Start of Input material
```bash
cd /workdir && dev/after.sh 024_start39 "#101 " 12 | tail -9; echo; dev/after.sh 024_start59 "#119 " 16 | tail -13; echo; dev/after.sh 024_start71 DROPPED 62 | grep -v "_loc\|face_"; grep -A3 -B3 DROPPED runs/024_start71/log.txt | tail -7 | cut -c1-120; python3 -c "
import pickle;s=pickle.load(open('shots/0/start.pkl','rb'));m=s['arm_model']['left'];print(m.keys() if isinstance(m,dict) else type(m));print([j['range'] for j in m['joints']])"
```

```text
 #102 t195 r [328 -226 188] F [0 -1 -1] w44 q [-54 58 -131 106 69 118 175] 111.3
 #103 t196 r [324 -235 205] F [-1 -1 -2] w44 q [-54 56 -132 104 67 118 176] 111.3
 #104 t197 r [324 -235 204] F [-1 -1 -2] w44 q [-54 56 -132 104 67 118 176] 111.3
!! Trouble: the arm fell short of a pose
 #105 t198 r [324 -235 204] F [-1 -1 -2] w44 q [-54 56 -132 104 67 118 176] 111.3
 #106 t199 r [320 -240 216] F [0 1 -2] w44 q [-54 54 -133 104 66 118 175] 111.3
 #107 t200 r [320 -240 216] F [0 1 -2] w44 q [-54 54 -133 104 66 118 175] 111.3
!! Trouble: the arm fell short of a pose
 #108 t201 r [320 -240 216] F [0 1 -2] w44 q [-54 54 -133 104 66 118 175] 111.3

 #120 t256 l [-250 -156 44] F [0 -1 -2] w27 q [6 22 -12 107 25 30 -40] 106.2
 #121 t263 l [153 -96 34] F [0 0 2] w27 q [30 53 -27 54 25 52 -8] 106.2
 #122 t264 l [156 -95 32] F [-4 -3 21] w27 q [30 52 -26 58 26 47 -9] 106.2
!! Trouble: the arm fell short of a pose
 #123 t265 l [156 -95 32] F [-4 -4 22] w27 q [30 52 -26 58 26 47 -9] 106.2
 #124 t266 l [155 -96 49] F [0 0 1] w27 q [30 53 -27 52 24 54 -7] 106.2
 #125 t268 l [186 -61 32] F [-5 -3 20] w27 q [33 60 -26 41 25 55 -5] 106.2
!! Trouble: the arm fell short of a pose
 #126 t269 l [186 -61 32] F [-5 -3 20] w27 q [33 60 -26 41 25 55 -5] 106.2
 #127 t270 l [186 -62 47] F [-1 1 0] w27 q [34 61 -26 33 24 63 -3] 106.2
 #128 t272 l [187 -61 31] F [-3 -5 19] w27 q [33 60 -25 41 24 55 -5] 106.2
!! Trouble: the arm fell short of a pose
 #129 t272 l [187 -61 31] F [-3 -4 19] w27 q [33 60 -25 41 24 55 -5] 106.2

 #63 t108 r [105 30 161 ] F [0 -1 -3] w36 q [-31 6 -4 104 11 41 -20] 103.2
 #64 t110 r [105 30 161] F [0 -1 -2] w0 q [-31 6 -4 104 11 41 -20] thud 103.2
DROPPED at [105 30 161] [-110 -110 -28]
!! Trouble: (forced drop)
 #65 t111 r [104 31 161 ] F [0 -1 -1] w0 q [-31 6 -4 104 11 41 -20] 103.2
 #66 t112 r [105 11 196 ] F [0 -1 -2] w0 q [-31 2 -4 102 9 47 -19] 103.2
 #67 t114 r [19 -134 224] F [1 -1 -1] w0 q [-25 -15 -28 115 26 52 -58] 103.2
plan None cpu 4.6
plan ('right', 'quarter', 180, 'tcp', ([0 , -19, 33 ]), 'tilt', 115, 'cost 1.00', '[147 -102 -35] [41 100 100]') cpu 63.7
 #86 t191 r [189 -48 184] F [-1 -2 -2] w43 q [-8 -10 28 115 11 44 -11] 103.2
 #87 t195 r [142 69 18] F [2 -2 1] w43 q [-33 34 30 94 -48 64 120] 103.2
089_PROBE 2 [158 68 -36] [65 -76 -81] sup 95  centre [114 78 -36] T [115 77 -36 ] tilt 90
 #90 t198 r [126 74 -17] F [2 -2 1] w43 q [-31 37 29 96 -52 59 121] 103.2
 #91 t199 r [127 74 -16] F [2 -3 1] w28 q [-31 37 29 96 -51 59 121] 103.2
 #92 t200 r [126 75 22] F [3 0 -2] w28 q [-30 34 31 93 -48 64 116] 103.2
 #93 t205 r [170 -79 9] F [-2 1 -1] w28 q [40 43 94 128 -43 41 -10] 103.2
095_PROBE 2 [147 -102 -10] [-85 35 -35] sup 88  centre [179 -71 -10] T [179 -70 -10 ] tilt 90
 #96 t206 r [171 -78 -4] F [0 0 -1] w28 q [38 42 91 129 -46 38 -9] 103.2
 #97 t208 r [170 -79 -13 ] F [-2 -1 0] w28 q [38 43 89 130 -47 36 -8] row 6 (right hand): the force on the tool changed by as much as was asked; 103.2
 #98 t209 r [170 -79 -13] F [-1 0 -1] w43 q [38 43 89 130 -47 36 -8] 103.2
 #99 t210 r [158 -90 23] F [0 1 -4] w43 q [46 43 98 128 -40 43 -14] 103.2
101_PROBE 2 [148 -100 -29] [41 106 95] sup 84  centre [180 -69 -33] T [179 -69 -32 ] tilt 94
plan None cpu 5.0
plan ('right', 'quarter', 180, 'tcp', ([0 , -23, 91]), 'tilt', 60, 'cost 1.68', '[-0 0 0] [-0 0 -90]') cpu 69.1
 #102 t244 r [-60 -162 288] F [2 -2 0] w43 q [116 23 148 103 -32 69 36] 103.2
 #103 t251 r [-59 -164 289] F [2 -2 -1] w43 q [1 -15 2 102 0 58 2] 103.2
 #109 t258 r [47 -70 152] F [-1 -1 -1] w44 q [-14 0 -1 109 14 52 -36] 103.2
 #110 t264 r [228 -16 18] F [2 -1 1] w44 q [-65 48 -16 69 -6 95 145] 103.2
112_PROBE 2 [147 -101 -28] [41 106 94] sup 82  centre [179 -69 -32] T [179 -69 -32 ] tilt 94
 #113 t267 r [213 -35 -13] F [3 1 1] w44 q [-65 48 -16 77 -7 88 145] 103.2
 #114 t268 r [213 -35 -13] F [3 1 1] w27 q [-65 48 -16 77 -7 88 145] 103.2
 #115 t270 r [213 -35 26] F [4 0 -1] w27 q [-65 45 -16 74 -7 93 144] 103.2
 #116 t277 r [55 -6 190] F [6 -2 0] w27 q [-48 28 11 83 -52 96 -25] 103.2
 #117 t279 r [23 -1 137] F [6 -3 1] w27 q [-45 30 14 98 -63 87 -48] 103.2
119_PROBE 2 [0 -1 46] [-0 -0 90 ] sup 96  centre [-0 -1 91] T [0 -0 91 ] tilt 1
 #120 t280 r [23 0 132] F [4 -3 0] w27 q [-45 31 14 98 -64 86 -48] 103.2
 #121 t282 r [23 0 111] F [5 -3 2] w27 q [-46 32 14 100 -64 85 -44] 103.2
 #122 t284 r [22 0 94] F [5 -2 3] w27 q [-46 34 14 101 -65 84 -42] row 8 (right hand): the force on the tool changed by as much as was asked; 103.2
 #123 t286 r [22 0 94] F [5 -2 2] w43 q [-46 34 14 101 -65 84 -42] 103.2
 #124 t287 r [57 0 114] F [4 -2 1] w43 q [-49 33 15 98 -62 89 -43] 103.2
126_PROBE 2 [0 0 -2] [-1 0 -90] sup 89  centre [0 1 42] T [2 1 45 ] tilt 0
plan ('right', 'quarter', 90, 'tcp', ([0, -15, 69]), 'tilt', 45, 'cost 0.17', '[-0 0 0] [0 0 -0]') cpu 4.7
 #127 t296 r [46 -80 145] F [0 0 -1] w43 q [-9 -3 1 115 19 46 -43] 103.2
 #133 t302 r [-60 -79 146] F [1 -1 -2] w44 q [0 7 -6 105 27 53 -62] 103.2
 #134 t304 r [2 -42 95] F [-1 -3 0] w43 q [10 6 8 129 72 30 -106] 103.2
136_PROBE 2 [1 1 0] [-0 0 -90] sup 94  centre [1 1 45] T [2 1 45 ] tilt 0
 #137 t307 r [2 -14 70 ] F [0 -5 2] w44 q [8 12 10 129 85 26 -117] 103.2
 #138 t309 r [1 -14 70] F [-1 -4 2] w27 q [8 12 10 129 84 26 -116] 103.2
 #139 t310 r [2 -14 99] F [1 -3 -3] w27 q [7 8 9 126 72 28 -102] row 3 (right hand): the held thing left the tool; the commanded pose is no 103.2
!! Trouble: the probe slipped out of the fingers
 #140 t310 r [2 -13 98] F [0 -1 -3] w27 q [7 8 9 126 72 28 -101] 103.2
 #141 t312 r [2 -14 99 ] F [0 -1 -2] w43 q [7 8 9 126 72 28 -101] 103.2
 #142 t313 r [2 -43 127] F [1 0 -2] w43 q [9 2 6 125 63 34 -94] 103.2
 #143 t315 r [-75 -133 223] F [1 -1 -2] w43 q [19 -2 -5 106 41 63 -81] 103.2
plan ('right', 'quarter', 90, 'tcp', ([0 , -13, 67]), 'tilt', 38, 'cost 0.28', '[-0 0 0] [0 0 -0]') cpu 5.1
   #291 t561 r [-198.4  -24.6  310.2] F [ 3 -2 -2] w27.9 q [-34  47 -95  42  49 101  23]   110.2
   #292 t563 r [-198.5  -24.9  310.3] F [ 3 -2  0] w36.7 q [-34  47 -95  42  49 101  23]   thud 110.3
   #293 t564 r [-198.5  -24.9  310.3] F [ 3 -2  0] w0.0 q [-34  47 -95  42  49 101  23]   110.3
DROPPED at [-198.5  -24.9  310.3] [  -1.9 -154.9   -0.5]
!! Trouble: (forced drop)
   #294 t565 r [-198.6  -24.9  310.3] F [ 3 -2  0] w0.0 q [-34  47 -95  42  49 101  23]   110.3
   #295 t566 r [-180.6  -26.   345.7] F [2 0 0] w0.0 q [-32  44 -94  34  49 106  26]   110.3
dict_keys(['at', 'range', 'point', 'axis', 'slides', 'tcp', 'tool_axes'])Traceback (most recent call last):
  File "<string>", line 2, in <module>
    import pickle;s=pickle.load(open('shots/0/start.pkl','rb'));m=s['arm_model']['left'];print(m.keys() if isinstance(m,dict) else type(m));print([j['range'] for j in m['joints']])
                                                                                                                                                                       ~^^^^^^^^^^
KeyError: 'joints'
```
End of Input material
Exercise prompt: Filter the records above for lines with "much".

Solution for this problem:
 #97 t208 r [170 -79 -13 ] F [-2 -1 0] w28 q [38 43 89 130 -47 36 -8] row 6 (right hand): the force on the tool changed by as much as was asked; 103.2
 #122 t284 r [22 0 94] F [5 -2 3] w27 q [-46 34 14 101 -65 84 -42] row 8 (right hand): the force on the tool changed by as much as was asked; 103.2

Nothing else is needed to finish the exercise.